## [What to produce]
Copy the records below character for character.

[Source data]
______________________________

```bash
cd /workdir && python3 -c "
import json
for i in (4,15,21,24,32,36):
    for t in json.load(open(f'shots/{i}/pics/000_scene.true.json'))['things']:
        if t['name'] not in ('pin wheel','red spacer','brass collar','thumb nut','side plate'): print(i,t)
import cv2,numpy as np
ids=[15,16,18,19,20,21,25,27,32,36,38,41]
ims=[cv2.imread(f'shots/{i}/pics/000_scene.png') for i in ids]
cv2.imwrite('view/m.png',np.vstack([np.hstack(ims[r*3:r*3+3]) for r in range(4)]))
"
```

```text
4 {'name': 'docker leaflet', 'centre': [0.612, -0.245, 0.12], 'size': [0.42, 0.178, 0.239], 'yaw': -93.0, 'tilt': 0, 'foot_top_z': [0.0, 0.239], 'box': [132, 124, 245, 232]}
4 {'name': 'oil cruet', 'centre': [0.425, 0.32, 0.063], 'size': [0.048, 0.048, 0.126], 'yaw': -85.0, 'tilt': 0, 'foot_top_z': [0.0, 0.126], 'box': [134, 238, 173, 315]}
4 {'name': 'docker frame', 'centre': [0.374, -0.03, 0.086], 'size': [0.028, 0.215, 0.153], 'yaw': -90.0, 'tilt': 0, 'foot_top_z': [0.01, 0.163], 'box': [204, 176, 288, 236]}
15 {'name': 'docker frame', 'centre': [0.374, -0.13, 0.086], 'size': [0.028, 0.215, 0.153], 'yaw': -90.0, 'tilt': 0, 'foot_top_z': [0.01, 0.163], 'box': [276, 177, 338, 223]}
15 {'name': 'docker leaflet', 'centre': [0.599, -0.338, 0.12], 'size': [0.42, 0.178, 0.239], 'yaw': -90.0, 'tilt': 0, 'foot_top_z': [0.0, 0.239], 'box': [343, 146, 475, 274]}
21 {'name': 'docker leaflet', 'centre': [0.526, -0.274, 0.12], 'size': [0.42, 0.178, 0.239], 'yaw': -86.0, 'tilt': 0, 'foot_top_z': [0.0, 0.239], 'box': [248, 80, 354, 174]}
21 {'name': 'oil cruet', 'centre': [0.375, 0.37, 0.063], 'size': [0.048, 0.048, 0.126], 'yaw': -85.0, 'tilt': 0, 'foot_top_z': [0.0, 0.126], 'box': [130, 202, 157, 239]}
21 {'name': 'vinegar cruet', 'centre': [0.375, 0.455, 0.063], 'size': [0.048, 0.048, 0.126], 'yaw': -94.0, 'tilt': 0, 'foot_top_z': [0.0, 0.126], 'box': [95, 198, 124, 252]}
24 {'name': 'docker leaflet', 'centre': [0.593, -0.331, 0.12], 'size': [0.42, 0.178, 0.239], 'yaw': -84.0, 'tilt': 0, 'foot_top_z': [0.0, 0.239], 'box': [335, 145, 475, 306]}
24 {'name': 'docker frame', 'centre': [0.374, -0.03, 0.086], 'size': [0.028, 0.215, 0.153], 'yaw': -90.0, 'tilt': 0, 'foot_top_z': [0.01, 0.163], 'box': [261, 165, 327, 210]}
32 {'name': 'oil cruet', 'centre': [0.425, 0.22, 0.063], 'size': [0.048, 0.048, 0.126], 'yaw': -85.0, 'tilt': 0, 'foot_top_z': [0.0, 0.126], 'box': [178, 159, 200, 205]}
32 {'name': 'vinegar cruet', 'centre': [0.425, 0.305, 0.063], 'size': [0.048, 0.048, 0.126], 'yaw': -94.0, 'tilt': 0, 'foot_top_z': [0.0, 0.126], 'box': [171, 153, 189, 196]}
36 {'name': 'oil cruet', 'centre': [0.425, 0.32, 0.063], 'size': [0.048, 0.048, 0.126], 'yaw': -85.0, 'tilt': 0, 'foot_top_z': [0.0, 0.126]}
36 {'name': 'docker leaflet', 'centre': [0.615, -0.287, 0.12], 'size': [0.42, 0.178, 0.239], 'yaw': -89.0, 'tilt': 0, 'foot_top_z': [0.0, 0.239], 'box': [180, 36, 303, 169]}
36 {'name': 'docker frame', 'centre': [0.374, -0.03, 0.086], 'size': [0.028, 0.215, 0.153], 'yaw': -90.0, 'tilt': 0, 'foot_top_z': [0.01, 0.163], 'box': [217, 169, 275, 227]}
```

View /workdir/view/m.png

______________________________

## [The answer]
```bash
cd /workdir && python3 -c "
import json
for i in (4,15,21,24,32,36):
    for t in json.load(open(f'shots/{i}/pics/000_scene.true.json'))['things']:
        if t['name'] not in ('pin wheel','red spacer','brass collar','thumb nut','side plate'): print(i,t)
import cv2,numpy as np
ids=[15,16,18,19,20,21,25,27,32,36,38,41]
ims=[cv2.imread(f'shots/{i}/pics/000_scene.png') for i in ids]
cv2.imwrite('view/m.png',np.vstack([np.hstack(ims[r*3:r*3+3]) for r in range(4)]))
"
```

```text
4 {'name': 'docker leaflet', 'centre': [0.612, -0.245, 0.12], 'size': [0.42, 0.178, 0.239], 'yaw': -93.0, 'tilt': 0, 'foot_top_z': [0.0, 0.239], 'box': [132, 124, 245, 232]}
4 {'name': 'oil cruet', 'centre': [0.425, 0.32, 0.063], 'size': [0.048, 0.048, 0.126], 'yaw': -85.0, 'tilt': 0, 'foot_top_z': [0.0, 0.126], 'box': [134, 238, 173, 315]}
4 {'name': 'docker frame', 'centre': [0.374, -0.03, 0.086], 'size': [0.028, 0.215, 0.153], 'yaw': -90.0, 'tilt': 0, 'foot_top_z': [0.01, 0.163], 'box': [204, 176, 288, 236]}
15 {'name': 'docker frame', 'centre': [0.374, -0.13, 0.086], 'size': [0.028, 0.215, 0.153], 'yaw': -90.0, 'tilt': 0, 'foot_top_z': [0.01, 0.163], 'box': [276, 177, 338, 223]}
15 {'name': 'docker leaflet', 'centre': [0.599, -0.338, 0.12], 'size': [0.42, 0.178, 0.239], 'yaw': -90.0, 'tilt': 0, 'foot_top_z': [0.0, 0.239], 'box': [343, 146, 475, 274]}
21 {'name': 'docker leaflet', 'centre': [0.526, -0.274, 0.12], 'size': [0.42, 0.178, 0.239], 'yaw': -86.0, 'tilt': 0, 'foot_top_z': [0.0, 0.239], 'box': [248, 80, 354, 174]}
21 {'name': 'oil cruet', 'centre': [0.375, 0.37, 0.063], 'size': [0.048, 0.048, 0.126], 'yaw': -85.0, 'tilt': 0, 'foot_top_z': [0.0, 0.126], 'box': [130, 202, 157, 239]}
21 {'name': 'vinegar cruet', 'centre': [0.375, 0.455, 0.063], 'size': [0.048, 0.048, 0.126], 'yaw': -94.0, 'tilt': 0, 'foot_top_z': [0.0, 0.126], 'box': [95, 198, 124, 252]}
24 {'name': 'docker leaflet', 'centre': [0.593, -0.331, 0.12], 'size': [0.42, 0.178, 0.239], 'yaw': -84.0, 'tilt': 0, 'foot_top_z': [0.0, 0.239], 'box': [335, 145, 475, 306]}
24 {'name': 'docker frame', 'centre': [0.374, -0.03, 0.086], 'size': [0.028, 0.215, 0.153], 'yaw': -90.0, 'tilt': 0, 'foot_top_z': [0.01, 0.163], 'box': [261, 165, 327, 210]}
32 {'name': 'oil cruet', 'centre': [0.425, 0.22, 0.063], 'size': [0.048, 0.048, 0.126], 'yaw': -85.0, 'tilt': 0, 'foot_top_z': [0.0, 0.126], 'box': [178, 159, 200, 205]}
32 {'name': 'vinegar cruet', 'centre': [0.425, 0.305, 0.063], 'size': [0.048, 0.048, 0.126], 'yaw': -94.0, 'tilt': 0, 'foot_top_z': [0.0, 0.126], 'box': [171, 153, 189, 196]}
36 {'name': 'oil cruet', 'centre': [0.425, 0.32, 0.063], 'size': [0.048, 0.048, 0.126], 'yaw': -85.0, 'tilt': 0, 'foot_top_z': [0.0, 0.126]}
36 {'name': 'docker leaflet', 'centre': [0.615, -0.287, 0.12], 'size': [0.42, 0.178, 0.239], 'yaw': -89.0, 'tilt': 0, 'foot_top_z': [0.0, 0.239], 'box': [180, 36, 303, 169]}
36 {'name': 'docker frame', 'centre': [0.374, -0.03, 0.086], 'size': [0.028, 0.215, 0.153], 'yaw': -90.0, 'tilt': 0, 'foot_top_z': [0.01, 0.163], 'box': [217, 169, 275, 227]}
```

View /workdir/view/m.png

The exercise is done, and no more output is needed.